Autor:  slawek-d1 [ 24 lut 2013, o 14:29 ]
Tytuł:  Re: Pegaz 710 i sprzęgło odśrodkowe.

panowie przepraszam za nieścisłości, a oto sprostowanie:
mam pegaza 710 z oryginalnym silnikiem dezamet 010 (pierwsze silniki kwadratowe, identyczne jak 023 ale na pedała z jednostopniową strzynią czyli tylko jeden bieg - II, a przy ruszaniu za I - bieg robi sprzęgło odśrodkowe, cylinder jest trochę inny "kwadratowy lecz z mniejszymi żeberkami jak to w 023 i trochę inne kanały, a głowica ma odprężnik pomagający przy zapalaniu)
wał prawdopodobnie jest taki sam a przynajmniej frez na nim, bo pasuje zwykłe sprzęgło od 023,
silnik nigdzie nie ma wyjścia na wodziki ani linki biegów, choć rozpoławiałem go i w środku kartery są przystosowane do przeróbki wystarczy poprzewiercać otwory na wodzik itp. ale to nie wchodzi w drę
rozkręciłem silnik (rozdziewiczyłem go) wyszkiełkowałem i powymieniałem wszystko co się da na nowe łożyska wkładałem termicznie wał był w regeneracji wszystko tak jak książka pisze,
jedyną pięta ahillesową tego silnika jest to sprzęgło którego ja nie miałem,a jak je załatwiłem to nie pasuje mi na wał ( zmiana wału nie wchodzi w grę mam oryginalny po regeneracji. sprzęgło pochodziło od Komara 2328 lub 2338 i wychodzi na to że był tam mniejszy frez o ok. 1mm, przy takiej samej ilości ząbków (wieloklinów), czy da się to jakoś powiększyć frez na sprzęgle, może ktoś ma takie stare zepsute od pegaza, żeby skompletować, poprzekładać
kilka fotek








a tu zdjęcie z innej stronki


Dodano: 24 lutego 2013, o 14:26

i jaka cisza, mam nadzieje ze przed burzą boo mam nowe pytanko

w sprzegle poprawiony frez i pasuje na wał, zostaje kwestia okładziny (brak jednej) z czego ją dobrać, słyszałem ze z okładziny hamulca komarowego, porównywałem materiały i się różnią
wiem że sa ludzie którzy już je regenerowali amatorsko tylko muszę napotkać takiego ludzia

Autor:  Magister [ 24 lut 2013, o 14:35 ]
Tytuł:  Re: Pegaz 710 i sprzęgło odśrodkowe.

Masz u mnie + :)
Wszystkie części idealnie wyczyszczone, kartery wyszkiełkowane, wszystko lux :)

Autor:  Malina [ 24 lut 2013, o 14:37 ]
Tytuł:  Re: Pegaz 710 i sprzęgło odśrodkowe.

Przejedź się do sklepu z tym i zobacz czy np. z pocket bike nie będzie pasować lub z jakiegoś skutera.
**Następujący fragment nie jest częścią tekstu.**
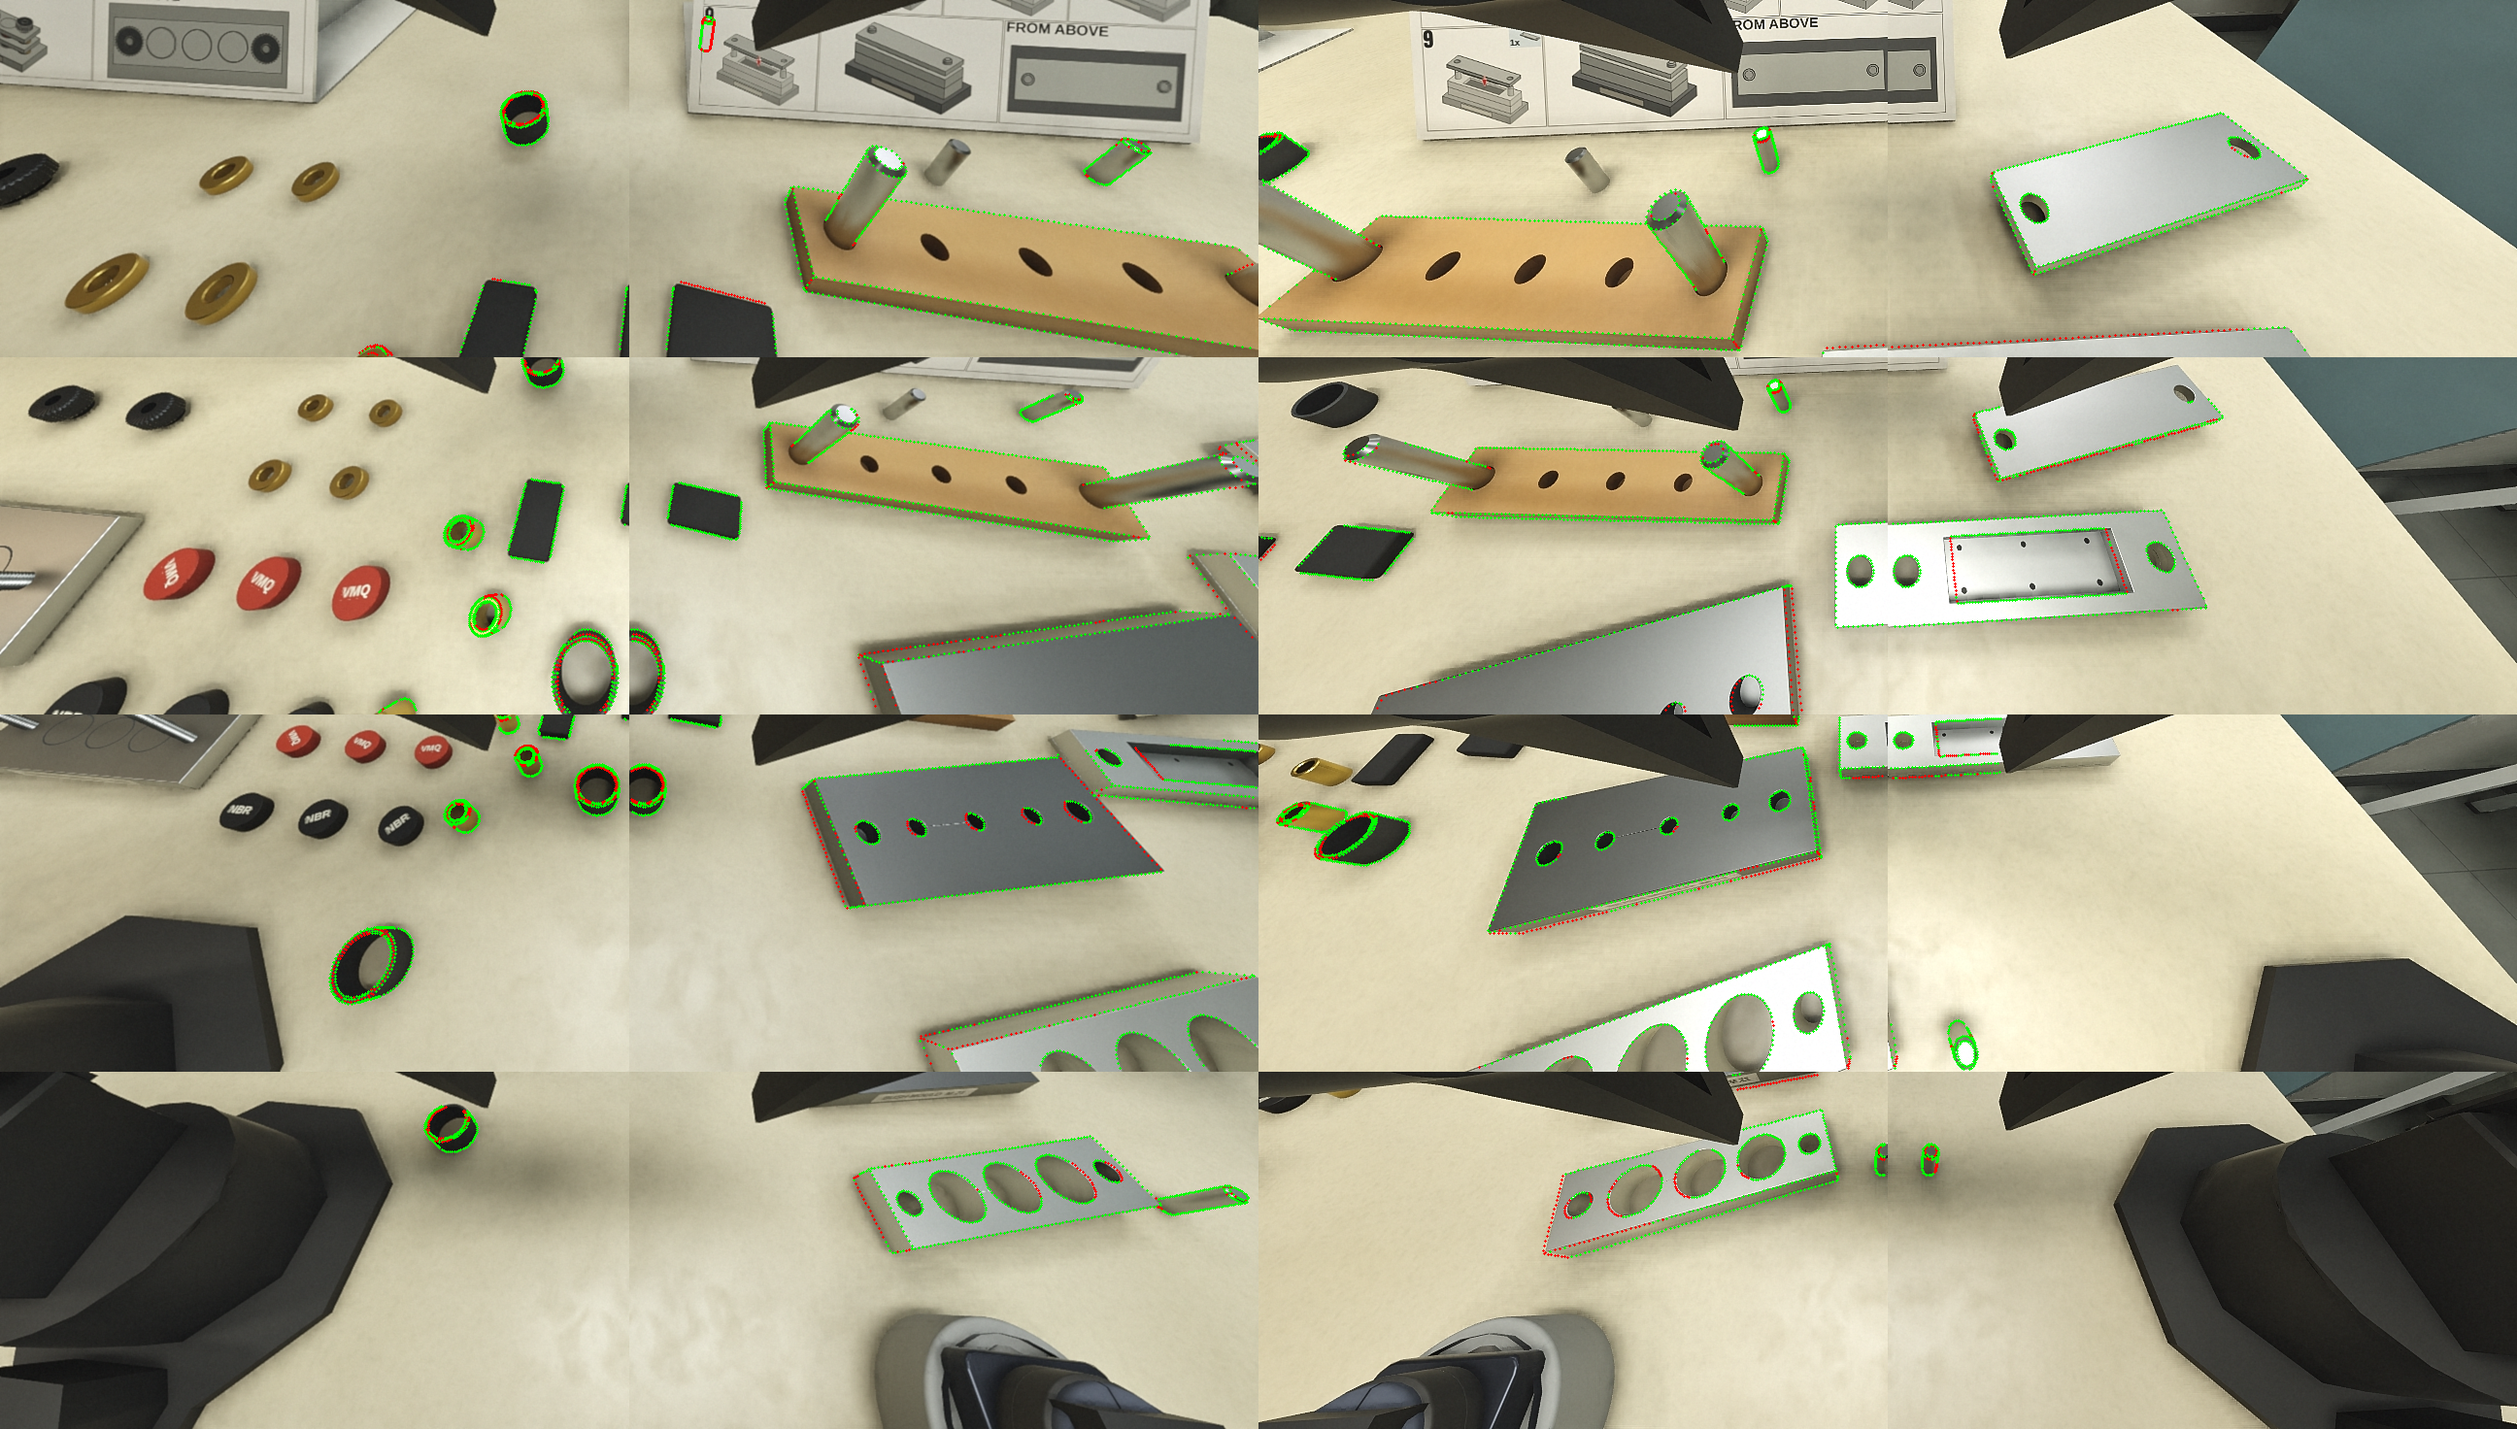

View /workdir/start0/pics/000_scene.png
To sobie wtedy przekleisz najwyżej.
Żeby każdy miał takie podejście do rometów. :)

Autor:  slawek-d1 [ 26 lut 2013, o 01:14 ]
Tytuł:  Re: Pegaz 710 i sprzęgło odśrodkowe.

nie chce nikogo obrazić ale wydaje mi się że mało jest na tym forum konkretnych osób co się znają na mechanice, lub wyznają ideologię Tumiwisizm

specjalnie się tu zarejestrowałem bo uważam że jak nie tu się czegoś dowiem to gdzie przecież to jedno z największych skupisk miłośników rometów komarów ogarów kadetów pegazów motorynek,

potrzebuję rozwiać wszelkie wątpliwości w sprawie sprzęgła odśrodkowego do komara 2328, 2338 i pegaza 700, 710 (w całej sieci nic konkretnego nie znalazłem)
ta rzecz jest bardzo rzadko spotykana więc tylko regeneracja wchodzi w grę
i tu moje pytania:
z czego dobrać okładziny
czym je przykleić
na pewno ktoś już to robił więc odezwijcie się

Autor:  Fire [ 26 lut 2013, o 01:28 ]
Tytuł:  Re: Pegaz 710 i sprzęgło odśrodkowe.

Masz gdzies foto tej okładziny?

Autor:  Sławol [ 26 lut 2013, o 09:27 ]
Tytuł:  Re: Pegaz 710 i sprzęgło odśrodkowe.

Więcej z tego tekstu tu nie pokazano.